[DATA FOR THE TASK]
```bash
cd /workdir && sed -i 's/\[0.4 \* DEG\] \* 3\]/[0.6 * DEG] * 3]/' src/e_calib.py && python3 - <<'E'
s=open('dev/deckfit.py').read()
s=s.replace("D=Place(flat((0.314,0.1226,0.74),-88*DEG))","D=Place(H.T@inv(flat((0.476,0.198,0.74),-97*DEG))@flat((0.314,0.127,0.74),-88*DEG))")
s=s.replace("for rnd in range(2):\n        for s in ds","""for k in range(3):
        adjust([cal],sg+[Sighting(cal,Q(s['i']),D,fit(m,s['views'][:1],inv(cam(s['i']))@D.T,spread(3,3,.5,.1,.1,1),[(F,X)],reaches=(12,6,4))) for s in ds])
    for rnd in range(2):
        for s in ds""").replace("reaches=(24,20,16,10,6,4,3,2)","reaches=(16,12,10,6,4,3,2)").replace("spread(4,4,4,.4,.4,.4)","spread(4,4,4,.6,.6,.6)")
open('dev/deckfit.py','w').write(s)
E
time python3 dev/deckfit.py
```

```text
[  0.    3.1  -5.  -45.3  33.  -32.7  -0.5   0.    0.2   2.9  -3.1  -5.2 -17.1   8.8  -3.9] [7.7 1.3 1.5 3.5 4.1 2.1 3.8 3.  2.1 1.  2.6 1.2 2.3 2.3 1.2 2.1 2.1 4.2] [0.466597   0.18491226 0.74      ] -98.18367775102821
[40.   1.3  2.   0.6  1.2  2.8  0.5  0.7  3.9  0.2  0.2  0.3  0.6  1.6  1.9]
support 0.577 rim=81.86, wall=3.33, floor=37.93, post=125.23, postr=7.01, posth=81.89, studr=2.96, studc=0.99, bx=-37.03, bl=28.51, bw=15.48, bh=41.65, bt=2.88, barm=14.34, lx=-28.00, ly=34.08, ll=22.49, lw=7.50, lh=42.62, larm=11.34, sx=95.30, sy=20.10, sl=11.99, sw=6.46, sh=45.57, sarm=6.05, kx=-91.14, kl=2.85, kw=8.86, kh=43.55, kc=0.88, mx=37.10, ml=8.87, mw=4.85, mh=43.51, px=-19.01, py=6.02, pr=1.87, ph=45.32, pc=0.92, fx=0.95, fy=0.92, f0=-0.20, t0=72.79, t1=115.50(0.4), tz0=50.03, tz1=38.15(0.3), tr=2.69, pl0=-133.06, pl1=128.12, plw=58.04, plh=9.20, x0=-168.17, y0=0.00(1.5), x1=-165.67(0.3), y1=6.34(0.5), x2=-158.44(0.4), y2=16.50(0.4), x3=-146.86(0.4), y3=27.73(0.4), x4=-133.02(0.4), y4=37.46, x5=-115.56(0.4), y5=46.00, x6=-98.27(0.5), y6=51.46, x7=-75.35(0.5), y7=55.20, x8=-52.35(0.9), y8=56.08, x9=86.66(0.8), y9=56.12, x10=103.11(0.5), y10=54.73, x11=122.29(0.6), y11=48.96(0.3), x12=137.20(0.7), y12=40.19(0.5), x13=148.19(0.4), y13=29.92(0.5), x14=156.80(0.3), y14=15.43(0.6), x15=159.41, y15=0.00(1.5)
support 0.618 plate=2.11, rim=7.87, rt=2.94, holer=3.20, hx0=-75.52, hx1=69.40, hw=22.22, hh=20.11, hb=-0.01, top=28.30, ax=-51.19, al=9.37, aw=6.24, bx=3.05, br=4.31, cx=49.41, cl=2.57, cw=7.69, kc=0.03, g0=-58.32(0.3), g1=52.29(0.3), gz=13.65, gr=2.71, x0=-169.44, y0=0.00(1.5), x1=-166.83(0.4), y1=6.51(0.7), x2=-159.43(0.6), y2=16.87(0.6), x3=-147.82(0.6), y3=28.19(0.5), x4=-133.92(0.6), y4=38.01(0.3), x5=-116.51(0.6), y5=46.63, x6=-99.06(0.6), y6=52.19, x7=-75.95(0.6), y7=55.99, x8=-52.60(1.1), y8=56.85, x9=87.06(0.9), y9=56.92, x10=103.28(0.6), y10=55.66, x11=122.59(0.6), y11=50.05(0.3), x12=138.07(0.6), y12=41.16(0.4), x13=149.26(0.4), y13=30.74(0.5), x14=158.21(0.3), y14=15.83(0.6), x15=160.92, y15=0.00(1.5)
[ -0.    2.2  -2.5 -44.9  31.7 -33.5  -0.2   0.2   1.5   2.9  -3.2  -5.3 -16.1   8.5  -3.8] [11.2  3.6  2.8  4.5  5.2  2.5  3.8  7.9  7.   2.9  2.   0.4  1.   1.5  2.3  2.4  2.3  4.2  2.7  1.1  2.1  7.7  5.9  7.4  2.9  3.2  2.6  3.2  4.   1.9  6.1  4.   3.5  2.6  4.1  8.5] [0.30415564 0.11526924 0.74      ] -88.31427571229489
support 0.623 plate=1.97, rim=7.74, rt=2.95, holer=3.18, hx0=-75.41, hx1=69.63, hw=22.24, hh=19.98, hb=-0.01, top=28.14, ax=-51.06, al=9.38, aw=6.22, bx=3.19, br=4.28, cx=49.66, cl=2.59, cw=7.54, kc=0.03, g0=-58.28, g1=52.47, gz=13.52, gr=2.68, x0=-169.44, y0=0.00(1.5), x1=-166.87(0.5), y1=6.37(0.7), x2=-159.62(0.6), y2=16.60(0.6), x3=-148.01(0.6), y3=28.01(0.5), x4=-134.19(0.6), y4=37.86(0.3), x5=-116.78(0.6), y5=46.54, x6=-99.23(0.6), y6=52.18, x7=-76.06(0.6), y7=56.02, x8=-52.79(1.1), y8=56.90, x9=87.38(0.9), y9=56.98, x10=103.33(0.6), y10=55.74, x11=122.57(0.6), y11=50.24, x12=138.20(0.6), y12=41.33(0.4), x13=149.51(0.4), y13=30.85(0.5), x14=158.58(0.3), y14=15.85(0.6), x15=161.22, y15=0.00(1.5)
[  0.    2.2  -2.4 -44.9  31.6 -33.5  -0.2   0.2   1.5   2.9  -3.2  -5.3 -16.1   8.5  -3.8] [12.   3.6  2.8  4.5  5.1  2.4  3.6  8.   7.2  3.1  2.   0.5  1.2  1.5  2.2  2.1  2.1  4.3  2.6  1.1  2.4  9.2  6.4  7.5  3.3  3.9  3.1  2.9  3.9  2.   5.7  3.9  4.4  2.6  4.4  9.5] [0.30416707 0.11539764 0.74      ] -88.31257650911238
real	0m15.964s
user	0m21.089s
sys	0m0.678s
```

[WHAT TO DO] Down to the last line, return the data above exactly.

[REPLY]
```bash
cd /workdir && sed -i 's/\[0.4 \* DEG\] \* 3\]/[0.6 * DEG] * 3]/' src/e_calib.py && python3 - <<'E'
s=open('dev/deckfit.py').read()
s=s.replace("D=Place(flat((0.314,0.1226,0.74),-88*DEG))","D=Place(H.T@inv(flat((0.476,0.198,0.74),-97*DEG))@flat((0.314,0.127,0.74),-88*DEG))")
s=s.replace("for rnd in range(2):\n        for s in ds","""for k in range(3):
        adjust([cal],sg+[Sighting(cal,Q(s['i']),D,fit(m,s['views'][:1],inv(cam(s['i']))@D.T,spread(3,3,.5,.1,.1,1),[(F,X)],reaches=(12,6,4))) for s in ds])
    for rnd in range(2):
        for s in ds""").replace("reaches=(24,20,16,10,6,4,3,2)","reaches=(16,12,10,6,4,3,2)").replace("spread(4,4,4,.4,.4,.4)","spread(4,4,4,.6,.6,.6)")
open('dev/deckfit.py','w').write(s)
E
time python3 dev/deckfit.py
```

```text
[  0.    3.1  -5.  -45.3  33.  -32.7  -0.5   0.    0.2   2.9  -3.1  -5.2 -17.1   8.8  -3.9] [7.7 1.3 1.5 3.5 4.1 2.1 3.8 3.  2.1 1.  2.6 1.2 2.3 2.3 1.2 2.1 2.1 4.2] [0.466597   0.18491226 0.74      ] -98.18367775102821
[40.   1.3  2.   0.6  1.2  2.8  0.5  0.7  3.9  0.2  0.2  0.3  0.6  1.6  1.9]
support 0.577 rim=81.86, wall=3.33, floor=37.93, post=125.23, postr=7.01, posth=81.89, studr=2.96, studc=0.99, bx=-37.03, bl=28.51, bw=15.48, bh=41.65, bt=2.88, barm=14.34, lx=-28.00, ly=34.08, ll=22.49, lw=7.50, lh=42.62, larm=11.34, sx=95.30, sy=20.10, sl=11.99, sw=6.46, sh=45.57, sarm=6.05, kx=-91.14, kl=2.85, kw=8.86, kh=43.55, kc=0.88, mx=37.10, ml=8.87, mw=4.85, mh=43.51, px=-19.01, py=6.02, pr=1.87, ph=45.32, pc=0.92, fx=0.95, fy=0.92, f0=-0.20, t0=72.79, t1=115.50(0.4), tz0=50.03, tz1=38.15(0.3), tr=2.69, pl0=-133.06, pl1=128.12, plw=58.04, plh=9.20, x0=-168.17, y0=0.00(1.5), x1=-165.67(0.3), y1=6.34(0.5), x2=-158.44(0.4), y2=16.50(0.4), x3=-146.86(0.4), y3=27.73(0.4), x4=-133.02(0.4), y4=37.46, x5=-115.56(0.4), y5=46.00, x6=-98.27(0.5), y6=51.46, x7=-75.35(0.5), y7=55.20, x8=-52.35(0.9), y8=56.08, x9=86.66(0.8), y9=56.12, x10=103.11(0.5), y10=54.73, x11=122.29(0.6), y11=48.96(0.3), x12=137.20(0.7), y12=40.19(0.5), x13=148.19(0.4), y13=29.92(0.5), x14=156.80(0.3), y14=15.43(0.6), x15=159.41, y15=0.00(1.5)
support 0.618 plate=2.11, rim=7.87, rt=2.94, holer=3.20, hx0=-75.52, hx1=69.40, hw=22.22, hh=20.11, hb=-0.01, top=28.30, ax=-51.19, al=9.37, aw=6.24, bx=3.05, br=4.31, cx=49.41, cl=2.57, cw=7.69, kc=0.03, g0=-58.32(0.3), g1=52.29(0.3), gz=13.65, gr=2.71, x0=-169.44, y0=0.00(1.5), x1=-166.83(0.4), y1=6.51(0.7), x2=-159.43(0.6), y2=16.87(0.6), x3=-147.82(0.6), y3=28.19(0.5), x4=-133.92(0.6), y4=38.01(0.3), x5=-116.51(0.6), y5=46.63, x6=-99.06(0.6), y6=52.19, x7=-75.95(0.6), y7=55.99, x8=-52.60(1.1), y8=56.85, x9=87.06(0.9), y9=56.92, x10=103.28(0.6), y10=55.66, x11=122.59(0.6), y11=50.05(0.3), x12=138.07(0.6), y12=41.16(0.4), x13=149.26(0.4), y13=30.74(0.5), x14=158.21(0.3), y14=15.83(0.6), x15=160.92, y15=0.00(1.5)
[ -0.    2.2  -2.5 -44.9  31.7 -33.5  -0.2   0.2   1.5   2.9  -3.2  -5.3 -16.1   8.5  -3.8] [11.2  3.6  2.8  4.5  5.2  2.5  3.8  7.9  7.   2.9  2.   0.4  1.   1.5  2.3  2.4  2.3  4.2  2.7  1.1  2.1  7.7  5.9  7.4  2.9  3.2  2.6  3.2  4.   1.9  6.1  4.   3.5  2.6  4.1  8.5] [0.30415564 0.11526924 0.74      ] -88.31427571229489
support 0.623 plate=1.97, rim=7.74, rt=2.95, holer=3.18, hx0=-75.41, hx1=69.63, hw=22.24, hh=19.98, hb=-0.01, top=28.14, ax=-51.06, al=9.38, aw=6.22, bx=3.19, br=4.28, cx=49.66, cl=2.59, cw=7.54, kc=0.03, g0=-58.28, g1=52.47, gz=13.52, gr=2.68, x0=-169.44, y0=0.00(1.5), x1=-166.87(0.5), y1=6.37(0.7), x2=-159.62(0.6), y2=16.60(0.6), x3=-148.01(0.6), y3=28.01(0.5), x4=-134.19(0.6), y4=37.86(0.3), x5=-116.78(0.6), y5=46.54, x6=-99.23(0.6), y6=52.18, x7=-76.06(0.6), y7=56.02, x8=-52.79(1.1), y8=56.90, x9=87.38(0.9), y9=56.98, x10=103.33(0.6), y10=55.74, x11=122.57(0.6), y11=50.24, x12=138.20(0.6), y12=41.33(0.4), x13=149.51(0.4), y13=30.85(0.5), x14=158.58(0.3), y14=15.85(0.6), x15=161.22, y15=0.00(1.5)
[  0.    2.2  -2.4 -44.9  31.6 -33.5  -0.2   0.2   1.5   2.9  -3.2  -5.3 -16.1   8.5  -3.8] [12.   3.6  2.8  4.5  5.1  2.4  3.6  8.   7.2  3.1  2.   0.5  1.2  1.5  2.2  2.1  2.1  4.3  2.6  1.1  2.4  9.2  6.4  7.5  3.3  3.9  3.1  2.9  3.9  2.   5.7  3.9  4.4  2.6  4.4  9.5] [0.30416707 0.11539764 0.74      ] -88.31257650911238
real	0m15.964s
user	0m21.089s
sys	0m0.678s
```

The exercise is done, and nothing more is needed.